Stanford School of Medicine

Chemical & Systems Biology We explore how regulatory circuits control cells and organisms


Small-molecule inhibitors of the AAA+ ATPase motor cytoplasmic dynein

Posted by CSB Admin on April 5, 2012


Ari J. Firestone, Joshua S. Weinger, Maria Maldonado, Kari Barlan, Lance. D. Langston, Michael D. O’Donnell, Vladimir I. Gelfand, Tarun M. Kapoor, and James K. Chen


The AAA+ ATPase motor cytoplasmic dynein regulates a diverse range of cellular functions, including mitotic spindle assembly, organelle trafficking, and ciliary and axonal transport.
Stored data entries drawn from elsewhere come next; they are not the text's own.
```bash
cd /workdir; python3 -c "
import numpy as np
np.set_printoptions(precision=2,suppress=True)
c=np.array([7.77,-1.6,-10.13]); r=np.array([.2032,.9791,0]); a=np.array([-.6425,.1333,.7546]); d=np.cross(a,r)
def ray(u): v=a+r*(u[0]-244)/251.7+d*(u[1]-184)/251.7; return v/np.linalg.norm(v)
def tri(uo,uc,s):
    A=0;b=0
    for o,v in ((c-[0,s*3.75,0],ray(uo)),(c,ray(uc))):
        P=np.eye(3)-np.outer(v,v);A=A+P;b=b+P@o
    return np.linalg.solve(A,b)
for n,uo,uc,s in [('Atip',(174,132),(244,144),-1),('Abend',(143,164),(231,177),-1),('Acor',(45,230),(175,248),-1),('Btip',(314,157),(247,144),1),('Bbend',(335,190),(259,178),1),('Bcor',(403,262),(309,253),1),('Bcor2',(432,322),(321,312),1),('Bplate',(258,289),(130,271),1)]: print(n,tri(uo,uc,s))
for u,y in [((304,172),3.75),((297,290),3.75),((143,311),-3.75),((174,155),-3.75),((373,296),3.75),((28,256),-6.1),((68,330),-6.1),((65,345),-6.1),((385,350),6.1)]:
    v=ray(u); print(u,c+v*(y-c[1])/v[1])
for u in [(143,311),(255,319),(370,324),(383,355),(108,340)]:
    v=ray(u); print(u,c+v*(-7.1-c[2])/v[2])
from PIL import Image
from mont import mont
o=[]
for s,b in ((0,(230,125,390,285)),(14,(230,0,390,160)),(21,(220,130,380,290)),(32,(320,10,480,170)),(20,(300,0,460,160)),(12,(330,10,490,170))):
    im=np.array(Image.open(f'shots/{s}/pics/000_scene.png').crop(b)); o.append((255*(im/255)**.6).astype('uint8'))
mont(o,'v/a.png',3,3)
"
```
Since the dynamics of these processes are much faster than the action of reverse-genetic technologies, small-molecule modulators are essential tools for studying dynein-dependent biology. In the Apr. 5 issue of Nature, Firestone et al. reports the first chemical inhibitors of this minus-end-directed microtubule motor, which emerged from a high-throughput screen for Hedgehog pathway inhibitors. The benzoyl dihydroquinazolinone derivatives, collectively named “ciliobrevins” for their effects on primary cilia length, selectively inhibit cytoplasmic dynein 1 and 2, as demonstrated by their cellular phenotypes and actions on dynein function in vitro.